Posted by: andrea | 12 September 2005 at 06:44 PM
Vanessa says, "You can just Google 'nitrogen contamination soledad ca' and lots on information will come up."
Hope that helps!
Posted by: Tana | 13 September 2005 at 07:17 AM
Huh... Blue Babies is the descriptive term for babies born with a congenital heart defect (hole) causing them to be bluish in color.
I had never before heard of nitrogen theories of blue-pigmentation.
learning something new everyday!
Posted by: McAuliflower | 13 September 2005 at 10:23 PM
ps... not to make this a beauty contest or anything, but Geoff Palla has quite the jaw-line going on there. ;) I've always thought happy people were the beautiful ones.

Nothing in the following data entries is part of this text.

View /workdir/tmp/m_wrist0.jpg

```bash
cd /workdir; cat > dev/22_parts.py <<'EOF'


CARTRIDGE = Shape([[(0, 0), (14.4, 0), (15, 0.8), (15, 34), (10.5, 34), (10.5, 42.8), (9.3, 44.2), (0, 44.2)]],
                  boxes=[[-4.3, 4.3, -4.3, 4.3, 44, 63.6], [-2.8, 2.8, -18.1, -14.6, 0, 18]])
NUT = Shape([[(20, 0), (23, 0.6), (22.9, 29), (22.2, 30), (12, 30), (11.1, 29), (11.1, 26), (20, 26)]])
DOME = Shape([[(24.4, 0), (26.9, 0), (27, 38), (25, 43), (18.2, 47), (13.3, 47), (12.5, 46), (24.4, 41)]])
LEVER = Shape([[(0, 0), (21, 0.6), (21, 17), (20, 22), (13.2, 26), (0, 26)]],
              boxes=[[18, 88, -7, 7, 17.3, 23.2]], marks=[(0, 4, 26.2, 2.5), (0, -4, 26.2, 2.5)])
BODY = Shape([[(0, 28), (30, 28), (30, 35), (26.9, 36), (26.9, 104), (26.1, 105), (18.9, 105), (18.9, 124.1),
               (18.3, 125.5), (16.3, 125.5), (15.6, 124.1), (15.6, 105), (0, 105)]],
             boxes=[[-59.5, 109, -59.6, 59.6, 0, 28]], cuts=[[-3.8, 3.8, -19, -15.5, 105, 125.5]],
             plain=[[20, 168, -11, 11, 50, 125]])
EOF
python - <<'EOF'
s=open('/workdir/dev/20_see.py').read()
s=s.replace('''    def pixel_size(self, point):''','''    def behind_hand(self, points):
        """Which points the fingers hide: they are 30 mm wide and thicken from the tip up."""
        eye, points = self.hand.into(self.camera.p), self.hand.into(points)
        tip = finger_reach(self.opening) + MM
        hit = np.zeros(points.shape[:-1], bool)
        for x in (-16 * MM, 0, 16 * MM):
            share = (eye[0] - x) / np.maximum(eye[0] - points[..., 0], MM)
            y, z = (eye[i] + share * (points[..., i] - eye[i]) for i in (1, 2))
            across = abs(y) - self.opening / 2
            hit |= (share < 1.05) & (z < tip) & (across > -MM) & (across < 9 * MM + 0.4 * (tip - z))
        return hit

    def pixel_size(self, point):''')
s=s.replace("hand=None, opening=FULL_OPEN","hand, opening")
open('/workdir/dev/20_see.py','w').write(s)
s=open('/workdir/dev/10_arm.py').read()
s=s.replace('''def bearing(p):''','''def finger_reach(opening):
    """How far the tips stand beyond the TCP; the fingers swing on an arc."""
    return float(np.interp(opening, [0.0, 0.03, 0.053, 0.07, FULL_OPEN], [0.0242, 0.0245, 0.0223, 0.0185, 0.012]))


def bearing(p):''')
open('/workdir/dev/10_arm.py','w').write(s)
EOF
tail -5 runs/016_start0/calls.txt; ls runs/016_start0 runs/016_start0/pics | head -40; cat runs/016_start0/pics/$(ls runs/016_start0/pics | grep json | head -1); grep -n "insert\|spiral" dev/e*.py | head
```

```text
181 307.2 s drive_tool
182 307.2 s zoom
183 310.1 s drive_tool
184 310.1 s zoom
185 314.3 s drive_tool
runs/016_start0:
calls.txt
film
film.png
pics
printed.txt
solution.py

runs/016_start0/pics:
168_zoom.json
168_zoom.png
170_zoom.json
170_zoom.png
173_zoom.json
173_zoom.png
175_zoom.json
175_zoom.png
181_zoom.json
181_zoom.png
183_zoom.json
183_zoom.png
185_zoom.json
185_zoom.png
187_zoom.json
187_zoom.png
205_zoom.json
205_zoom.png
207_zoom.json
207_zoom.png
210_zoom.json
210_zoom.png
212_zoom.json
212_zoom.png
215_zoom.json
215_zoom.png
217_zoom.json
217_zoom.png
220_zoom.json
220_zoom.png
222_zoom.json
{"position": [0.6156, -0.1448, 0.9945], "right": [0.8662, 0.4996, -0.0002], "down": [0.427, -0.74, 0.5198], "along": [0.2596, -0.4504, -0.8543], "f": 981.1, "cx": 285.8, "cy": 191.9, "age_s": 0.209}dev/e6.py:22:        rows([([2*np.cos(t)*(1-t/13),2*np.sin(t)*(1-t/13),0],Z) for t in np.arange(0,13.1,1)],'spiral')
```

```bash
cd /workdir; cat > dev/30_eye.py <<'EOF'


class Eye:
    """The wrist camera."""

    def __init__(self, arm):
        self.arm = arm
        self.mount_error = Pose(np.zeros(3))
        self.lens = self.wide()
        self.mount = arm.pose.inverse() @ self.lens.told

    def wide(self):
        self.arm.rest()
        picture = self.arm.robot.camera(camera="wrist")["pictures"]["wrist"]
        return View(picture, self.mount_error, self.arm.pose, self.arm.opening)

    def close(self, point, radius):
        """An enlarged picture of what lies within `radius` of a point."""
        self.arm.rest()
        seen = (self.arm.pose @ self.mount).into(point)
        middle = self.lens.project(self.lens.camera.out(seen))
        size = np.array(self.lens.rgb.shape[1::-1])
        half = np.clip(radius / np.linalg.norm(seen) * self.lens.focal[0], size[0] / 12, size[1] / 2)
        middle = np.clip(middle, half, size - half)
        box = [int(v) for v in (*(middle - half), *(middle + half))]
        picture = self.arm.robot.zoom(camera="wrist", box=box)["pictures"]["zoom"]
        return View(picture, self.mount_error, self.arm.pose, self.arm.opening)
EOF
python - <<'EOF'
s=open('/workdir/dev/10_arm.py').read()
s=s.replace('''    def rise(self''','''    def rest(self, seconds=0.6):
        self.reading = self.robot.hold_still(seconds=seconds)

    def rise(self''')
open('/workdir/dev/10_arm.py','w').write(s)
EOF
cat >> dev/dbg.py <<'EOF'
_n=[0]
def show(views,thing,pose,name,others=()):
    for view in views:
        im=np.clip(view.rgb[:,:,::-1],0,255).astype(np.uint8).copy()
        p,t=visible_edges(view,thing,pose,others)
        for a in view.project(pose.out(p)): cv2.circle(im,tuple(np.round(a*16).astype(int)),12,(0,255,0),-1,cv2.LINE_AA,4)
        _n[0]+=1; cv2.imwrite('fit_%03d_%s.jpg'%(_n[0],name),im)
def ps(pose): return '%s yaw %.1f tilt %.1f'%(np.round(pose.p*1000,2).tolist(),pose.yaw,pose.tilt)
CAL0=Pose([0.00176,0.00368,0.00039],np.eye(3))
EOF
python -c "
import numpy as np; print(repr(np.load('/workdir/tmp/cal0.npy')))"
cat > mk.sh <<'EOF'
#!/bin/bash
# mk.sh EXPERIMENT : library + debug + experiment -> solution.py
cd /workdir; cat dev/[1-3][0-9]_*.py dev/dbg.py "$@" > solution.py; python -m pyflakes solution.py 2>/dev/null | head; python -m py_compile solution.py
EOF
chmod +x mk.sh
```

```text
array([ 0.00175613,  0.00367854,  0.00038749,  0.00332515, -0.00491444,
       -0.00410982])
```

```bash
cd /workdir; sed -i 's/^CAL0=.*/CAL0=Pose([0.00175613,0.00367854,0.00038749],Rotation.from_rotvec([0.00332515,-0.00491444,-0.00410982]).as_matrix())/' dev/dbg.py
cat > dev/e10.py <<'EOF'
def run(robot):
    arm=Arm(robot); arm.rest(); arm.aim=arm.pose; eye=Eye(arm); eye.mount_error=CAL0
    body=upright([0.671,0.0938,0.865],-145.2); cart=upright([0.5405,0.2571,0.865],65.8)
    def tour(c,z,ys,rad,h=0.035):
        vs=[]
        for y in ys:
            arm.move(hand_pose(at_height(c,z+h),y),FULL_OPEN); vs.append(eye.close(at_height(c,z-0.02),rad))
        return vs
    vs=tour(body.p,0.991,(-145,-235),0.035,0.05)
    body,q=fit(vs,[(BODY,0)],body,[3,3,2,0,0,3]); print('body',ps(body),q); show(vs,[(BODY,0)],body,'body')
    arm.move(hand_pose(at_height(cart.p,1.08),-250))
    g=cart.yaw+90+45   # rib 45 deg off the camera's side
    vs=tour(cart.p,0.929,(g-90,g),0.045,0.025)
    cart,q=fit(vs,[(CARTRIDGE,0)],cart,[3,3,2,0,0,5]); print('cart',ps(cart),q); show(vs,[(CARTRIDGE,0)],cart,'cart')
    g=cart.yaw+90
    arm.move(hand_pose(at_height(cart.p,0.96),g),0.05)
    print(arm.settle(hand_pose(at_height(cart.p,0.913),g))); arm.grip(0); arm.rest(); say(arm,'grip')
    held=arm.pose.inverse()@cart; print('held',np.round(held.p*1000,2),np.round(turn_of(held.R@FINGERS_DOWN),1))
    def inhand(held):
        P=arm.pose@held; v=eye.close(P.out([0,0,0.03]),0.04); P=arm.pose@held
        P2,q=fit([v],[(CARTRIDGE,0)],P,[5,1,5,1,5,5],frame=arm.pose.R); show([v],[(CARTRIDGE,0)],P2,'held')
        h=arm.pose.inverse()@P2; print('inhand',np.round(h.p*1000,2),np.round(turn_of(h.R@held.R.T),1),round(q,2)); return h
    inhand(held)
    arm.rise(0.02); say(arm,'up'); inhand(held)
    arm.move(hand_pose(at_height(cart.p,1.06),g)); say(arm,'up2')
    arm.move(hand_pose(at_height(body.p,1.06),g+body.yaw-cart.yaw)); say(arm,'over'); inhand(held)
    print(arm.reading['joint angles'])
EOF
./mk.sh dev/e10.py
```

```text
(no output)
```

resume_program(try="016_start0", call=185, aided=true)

Posted by: McAuliflower | 13 September 2005 at 10:26 PM
Heh heh heh, looks like you took my advice and went to the farmers' photo album. Geoff does have a jaw you could ski off of, it's true. And I do think he's happy--but I really don't know any grumpy asshole farmers. I think they work hard and sleep well at night.
Thanks for leaving comments, especially for the fun ones.
Posted by: Tana Butler | 13 September 2005 at 10:37 PM
Tana: I love reading your stuff.
Speaking of pretty farmers: Jason McKenney!!! Mm.